Recently Issued Accounting Standards
  • Recently Issued Accounting Standards

        Effective February 1, 2012, the Company adopted Accounting Standards Update ("ASU") No. 2011-04, "Amendments to Achieve Common Fair Value Measurement and Disclosure Requirements in U.S. GAAP and International Financial Reporting Standards ("IFRS")." The ASU updates the accounting guidance to clarify and align Fair Value Measurement within U.S. GAAP and International Financial Reporting Standards. In addition, the ASU updates certain requirements for measuring fair value and for disclosure around fair value measurement. It does not require additional fair value measurements and the ASU was not intended to establish valuation standards or affect valuation practices outside of financial reporting. The adoption of ASU 2011-04 did not have a significant impact on the Company's consolidated balance sheets or statements of operations.

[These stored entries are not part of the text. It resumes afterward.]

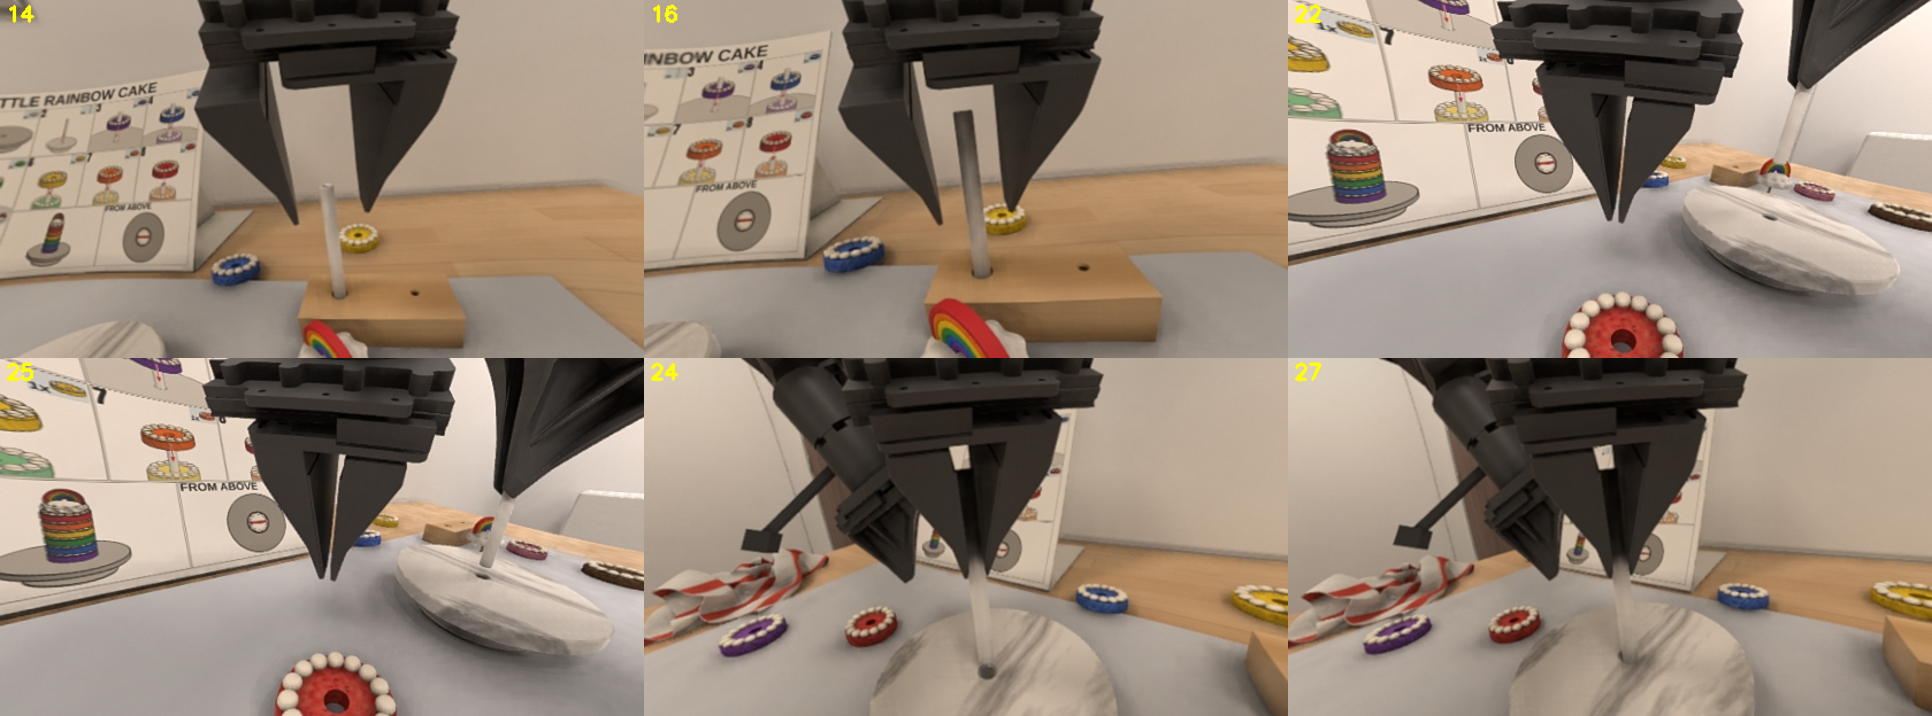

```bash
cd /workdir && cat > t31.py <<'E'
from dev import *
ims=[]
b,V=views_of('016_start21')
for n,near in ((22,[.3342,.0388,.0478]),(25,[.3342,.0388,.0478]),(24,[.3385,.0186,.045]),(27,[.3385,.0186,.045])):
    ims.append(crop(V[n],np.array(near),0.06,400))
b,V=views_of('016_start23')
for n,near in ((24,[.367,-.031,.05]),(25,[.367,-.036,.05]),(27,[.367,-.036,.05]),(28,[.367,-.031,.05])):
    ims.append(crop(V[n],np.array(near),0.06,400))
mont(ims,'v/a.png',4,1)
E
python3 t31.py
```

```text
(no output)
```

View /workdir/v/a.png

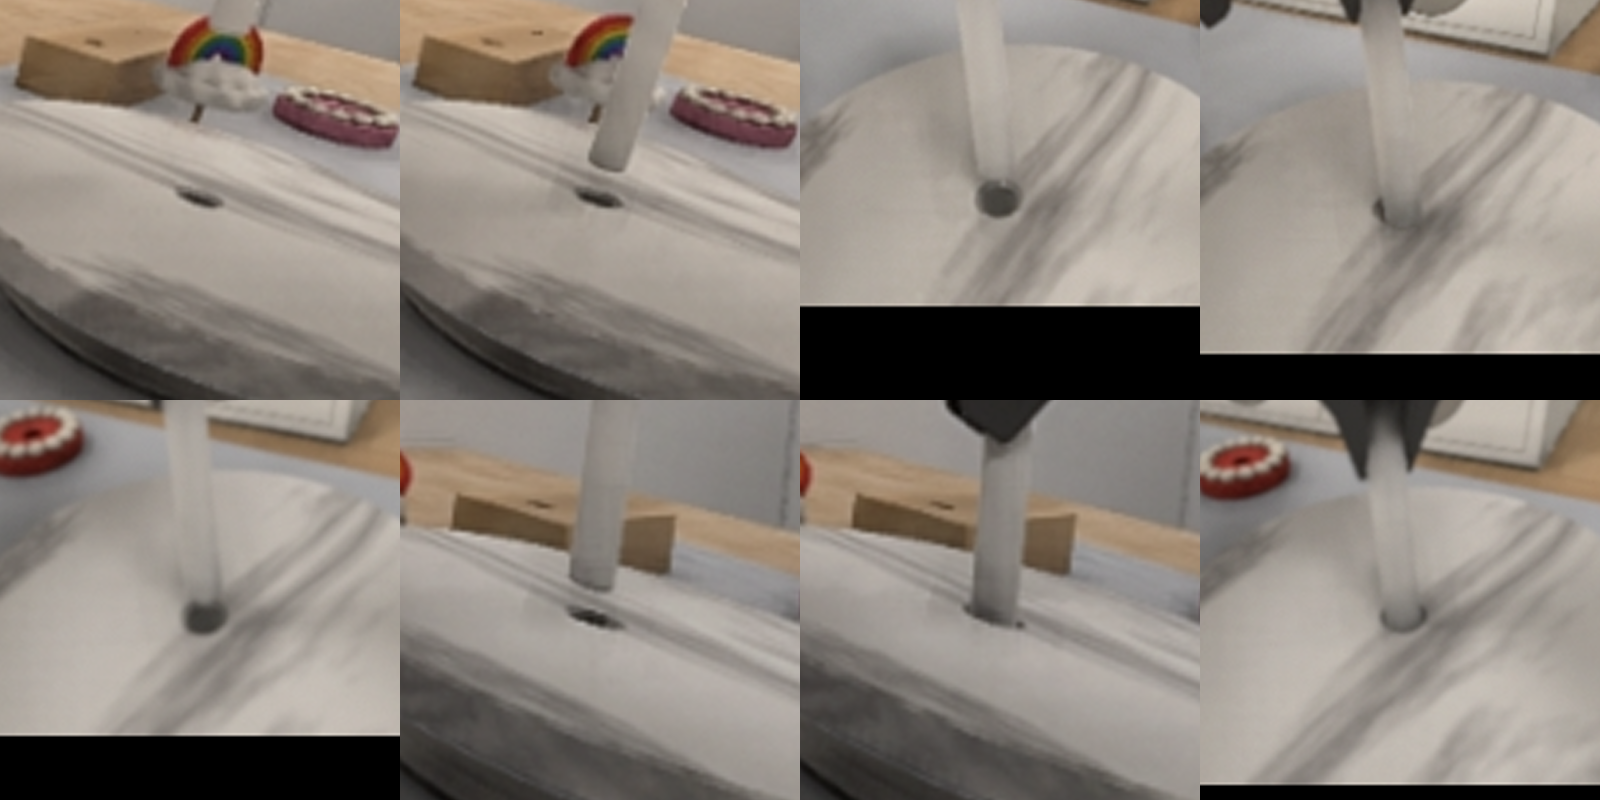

        Effective February 1, 2012, the Company adopted ASU No. 2011-05, "Presentation of Comprehensive Income." The adoption of ASU 2011-05 concerns presentation and disclosure only and did not have an impact on the Company's consolidated balance sheets or results of operations. ASU 2011-05 requires retrospective application and separate consolidated statements of comprehensive income (loss) are included in these financial statements.

        Effective February 1, 2012, the Company adopted ASU No. 2011-12, "Deferral of the Effective Date for Amendments to the Presentation of Reclassification of Items Out of Accumulated Other Comprehensive Income in Accounting Standards Update No. 2011-05." The adoption of ASU 2011-12 concerns presentation and disclosure only and did not have an impact on the Company's consolidated financial position or results of operations.